Le Musée mémorial Shibusawa Eiichi, situé dans le Parc Asukayama, au nord de Tokyo, retrace la vie de ce penseur et homme d’affaires influent. Le bâtiment actuel, ouvert en 1998, se dresse sur le site qu’occupait la maison de Shibusawa, une élégante résidence de style occidental où il a passé l’automne de sa vie. Le salon de thé Bankôro et la bibliothèque Seienbunko, deux édifices centenaires qui jouxtent le musée, servaient à Shibusawa pour l’accueil des dirigeants du monde des affaires et des hauts dignitaires. Ces deux édifices sont classés Biens culturels importants.
Depuis peu, la doctrine de Shibusawa, qui accorde la priorité à l’intérêt général, revient sur le devant de la scène à mesure que les membres du monde de l’entreprise sont de plus en plus nombreux à remettre en question les objectifs à court terme, axés sur le profit, qui ont conduit à la crise financière mondiale de 2008.
Selon Inoue Jun, le directeur du musée, le nombre de visiteurs est en hausse régulière depuis quelques années, notamment grâce à la présence parmi eux de dirigeants d’entreprises en provenance de pays voisins comme la Chine, la Corée du Sud et Taiwan. Inoue explique que les idées de Shibusawa, influencées par le confucianisme, suscitent un regain d’attention dans toute l’Asie de l’Est. « C’est particulièrement vrai dans le cas de la Chine, où l’aggravation des difficultés économiques s’est accompagnée d’un renouveau d’intérêt de la jeune génération pour les Analectes de Confucius », dit-il, en soulignant l’accueil chaleureux reçu par l’ouvrage de Shibusawa « Les Analectes et l’Abacus » (Rongo to soroban). Il explique que l’intérêt universitaire pour Shibusawa progresse lui aussi. « En 2006, l’École normale supérieure du Centre de la Chine, à Wuhan, a donné le nom de Shibusawa à un centre de recherche, et l’Université du Missouri, aux États-Unis, a ouvert un cours portant sur sa vie et ses idées. »
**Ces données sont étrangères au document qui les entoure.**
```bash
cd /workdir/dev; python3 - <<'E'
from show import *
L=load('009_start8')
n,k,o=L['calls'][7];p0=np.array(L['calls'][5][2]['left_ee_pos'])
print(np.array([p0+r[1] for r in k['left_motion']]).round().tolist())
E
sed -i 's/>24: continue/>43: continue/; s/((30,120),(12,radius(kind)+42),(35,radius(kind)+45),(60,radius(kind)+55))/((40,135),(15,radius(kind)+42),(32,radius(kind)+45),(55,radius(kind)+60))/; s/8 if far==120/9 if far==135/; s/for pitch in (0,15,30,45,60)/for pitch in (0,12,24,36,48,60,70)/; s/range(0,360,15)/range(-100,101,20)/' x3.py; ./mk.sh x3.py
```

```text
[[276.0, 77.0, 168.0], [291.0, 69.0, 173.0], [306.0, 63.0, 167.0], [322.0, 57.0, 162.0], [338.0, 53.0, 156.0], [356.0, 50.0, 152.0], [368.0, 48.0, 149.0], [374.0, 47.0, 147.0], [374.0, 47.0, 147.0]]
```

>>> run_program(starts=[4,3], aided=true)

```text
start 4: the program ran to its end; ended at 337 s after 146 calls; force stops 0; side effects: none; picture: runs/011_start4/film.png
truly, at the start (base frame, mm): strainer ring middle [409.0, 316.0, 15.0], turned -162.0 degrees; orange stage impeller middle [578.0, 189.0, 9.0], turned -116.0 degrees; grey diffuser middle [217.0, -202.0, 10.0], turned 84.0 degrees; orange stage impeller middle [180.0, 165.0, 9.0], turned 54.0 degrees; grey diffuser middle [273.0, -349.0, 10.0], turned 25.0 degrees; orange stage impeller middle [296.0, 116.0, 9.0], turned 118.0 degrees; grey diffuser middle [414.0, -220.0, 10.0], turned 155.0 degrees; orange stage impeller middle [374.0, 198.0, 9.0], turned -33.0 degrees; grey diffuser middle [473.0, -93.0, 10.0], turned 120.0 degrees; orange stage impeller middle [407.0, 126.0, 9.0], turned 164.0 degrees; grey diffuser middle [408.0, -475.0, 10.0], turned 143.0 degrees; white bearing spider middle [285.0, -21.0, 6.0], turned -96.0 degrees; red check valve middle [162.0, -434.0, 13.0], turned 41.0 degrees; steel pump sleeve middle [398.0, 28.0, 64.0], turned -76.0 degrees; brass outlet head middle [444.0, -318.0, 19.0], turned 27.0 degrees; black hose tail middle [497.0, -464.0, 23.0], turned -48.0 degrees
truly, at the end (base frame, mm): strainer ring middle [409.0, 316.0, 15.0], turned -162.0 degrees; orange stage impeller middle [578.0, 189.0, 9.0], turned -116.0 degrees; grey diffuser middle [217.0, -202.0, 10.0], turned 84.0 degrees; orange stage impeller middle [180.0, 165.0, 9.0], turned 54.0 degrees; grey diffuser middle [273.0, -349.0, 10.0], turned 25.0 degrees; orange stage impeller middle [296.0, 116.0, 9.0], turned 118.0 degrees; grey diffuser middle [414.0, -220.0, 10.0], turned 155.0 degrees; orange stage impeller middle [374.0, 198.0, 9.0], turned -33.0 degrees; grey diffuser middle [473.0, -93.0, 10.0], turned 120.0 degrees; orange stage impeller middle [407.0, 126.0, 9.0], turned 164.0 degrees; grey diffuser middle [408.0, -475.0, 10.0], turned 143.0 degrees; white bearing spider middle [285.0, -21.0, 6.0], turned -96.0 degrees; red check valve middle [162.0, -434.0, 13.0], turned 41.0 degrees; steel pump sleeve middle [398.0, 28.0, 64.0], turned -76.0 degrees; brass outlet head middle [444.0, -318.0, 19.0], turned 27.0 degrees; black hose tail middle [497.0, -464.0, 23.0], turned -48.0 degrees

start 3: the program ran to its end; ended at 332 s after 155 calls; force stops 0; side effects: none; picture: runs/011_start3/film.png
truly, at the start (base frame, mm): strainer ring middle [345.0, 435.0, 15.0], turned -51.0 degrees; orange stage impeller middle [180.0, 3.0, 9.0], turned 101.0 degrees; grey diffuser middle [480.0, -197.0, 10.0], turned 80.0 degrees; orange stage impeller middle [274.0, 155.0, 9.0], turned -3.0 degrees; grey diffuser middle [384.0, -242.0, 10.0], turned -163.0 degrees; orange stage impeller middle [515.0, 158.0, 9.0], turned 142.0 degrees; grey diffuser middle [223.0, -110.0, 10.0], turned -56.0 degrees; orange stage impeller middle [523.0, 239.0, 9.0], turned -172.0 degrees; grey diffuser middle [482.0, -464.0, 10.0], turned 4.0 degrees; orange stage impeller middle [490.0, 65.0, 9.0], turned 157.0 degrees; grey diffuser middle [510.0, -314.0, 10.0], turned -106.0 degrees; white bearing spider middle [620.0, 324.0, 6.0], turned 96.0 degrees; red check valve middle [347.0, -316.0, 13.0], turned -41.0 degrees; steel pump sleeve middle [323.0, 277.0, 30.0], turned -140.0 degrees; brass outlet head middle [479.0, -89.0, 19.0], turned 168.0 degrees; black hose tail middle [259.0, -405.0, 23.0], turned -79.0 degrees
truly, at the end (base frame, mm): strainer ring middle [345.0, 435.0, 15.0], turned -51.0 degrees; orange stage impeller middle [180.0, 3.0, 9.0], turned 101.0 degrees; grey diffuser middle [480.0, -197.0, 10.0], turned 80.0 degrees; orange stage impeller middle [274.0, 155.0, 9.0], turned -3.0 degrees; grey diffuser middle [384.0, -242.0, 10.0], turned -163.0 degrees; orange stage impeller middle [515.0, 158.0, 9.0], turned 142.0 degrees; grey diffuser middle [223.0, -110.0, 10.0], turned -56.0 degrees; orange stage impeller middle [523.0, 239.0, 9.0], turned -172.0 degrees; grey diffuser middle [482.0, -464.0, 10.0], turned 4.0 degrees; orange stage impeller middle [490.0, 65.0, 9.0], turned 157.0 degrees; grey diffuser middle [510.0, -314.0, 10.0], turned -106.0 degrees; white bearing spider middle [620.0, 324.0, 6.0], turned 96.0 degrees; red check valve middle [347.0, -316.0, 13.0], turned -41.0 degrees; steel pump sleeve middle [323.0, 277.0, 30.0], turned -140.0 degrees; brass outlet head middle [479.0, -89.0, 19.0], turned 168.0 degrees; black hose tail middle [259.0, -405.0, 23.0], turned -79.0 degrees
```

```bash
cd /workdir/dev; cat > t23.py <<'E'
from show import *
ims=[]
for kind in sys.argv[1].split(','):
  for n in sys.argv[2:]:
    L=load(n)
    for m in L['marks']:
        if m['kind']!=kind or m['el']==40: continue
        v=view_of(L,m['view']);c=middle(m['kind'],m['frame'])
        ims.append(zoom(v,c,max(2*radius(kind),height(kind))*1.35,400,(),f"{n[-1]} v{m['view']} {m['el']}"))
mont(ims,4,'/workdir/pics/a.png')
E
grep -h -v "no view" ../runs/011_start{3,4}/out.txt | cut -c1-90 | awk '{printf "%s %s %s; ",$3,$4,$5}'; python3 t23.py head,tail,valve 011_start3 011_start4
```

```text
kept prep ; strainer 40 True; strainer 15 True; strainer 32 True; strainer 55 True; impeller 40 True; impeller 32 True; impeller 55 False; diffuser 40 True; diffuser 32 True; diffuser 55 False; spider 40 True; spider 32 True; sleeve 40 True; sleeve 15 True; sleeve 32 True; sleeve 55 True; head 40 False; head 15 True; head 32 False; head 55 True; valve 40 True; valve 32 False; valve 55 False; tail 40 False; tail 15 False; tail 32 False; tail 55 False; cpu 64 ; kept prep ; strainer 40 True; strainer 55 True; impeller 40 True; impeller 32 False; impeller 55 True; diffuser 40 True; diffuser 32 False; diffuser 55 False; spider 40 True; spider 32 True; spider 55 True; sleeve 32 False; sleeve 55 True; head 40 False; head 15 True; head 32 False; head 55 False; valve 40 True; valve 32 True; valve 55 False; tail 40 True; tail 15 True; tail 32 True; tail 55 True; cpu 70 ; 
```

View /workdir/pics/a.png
Priorité à l’intérêt général
Shibusawa est né le 13 février 1840 ; il était le fils aîné d’une riche famille du village de Chiaraijima, qui fait maintenant partie de Fukaya, dans la préfecture de Saitama. Il s’est familiarisé très tôt avec le monde des affaires à travers l’aide qu’il apportait à la production et au commerce familial d’indigo. À l’âge de sept ans, il s’est lancé dans l’étude de l’histoire et des classiques chinois sous la houlette de son cousin Odaka Junchû, qui allait par la suite prendre la direction de la Filature de soie de Tomioka, une usine pionnière dont Shibusawa a contribué à sa création. Âgé d’une vingtaine d’années, il fit un voyage à Edo, aujourd’hui Tokyo, entre deux saisons agricoles, et suivit l’enseignement de diverses écoles, dont celle du grand érudit confucianiste Kaiho Gyoson, et le Genbukan, une influente académie d’escrime dirigée par Chiba Michisaburô.
Dans sa jeunesse, Shibusawa a été fortement marqué par les principes xénophobes incarnés par le slogan sonnô jôi (révérer l’empereur, expulser les barbares) et, via Odaka, il était en lien avec des groupes extrémistes qui conspiraient en vue de prendre le château de Takasaki et de brûler Yokohama. Bien qu’aucun de ces projets n’ait été mis à exécution, Shibusawa, inquiet pour sa sécurité, s’enfuit à Kyoto. Alors qu’il se trouvait dans l’ancienne capitale, il entra, par le biais d’un lien familial, au service de Hitotsubashi (Tokugawa) Yoshinobu (1837-1913), qui allait devenir l’ultime dirigeant du shogunat Tokugawa. C’est alors qu’il occupait cette position que Shibusawa commença à se forger sa réputation de penseur économique avisé.
En 1867, Shibusawa voyagea en Europe en tant que membre de la délégation shogunale menée par Tokugawa Akitake, le frère cadet de Yoshinobu, à la Foire internationale de Paris. Plutôt que de rentrer au Japon immédiatement après l’exposition, il passa un an et demi à parcourir le continent européen, et eut ainsi l’occasion d’observer directement les systèmes sociaux et économiques de plusieurs grandes puissances occidentales.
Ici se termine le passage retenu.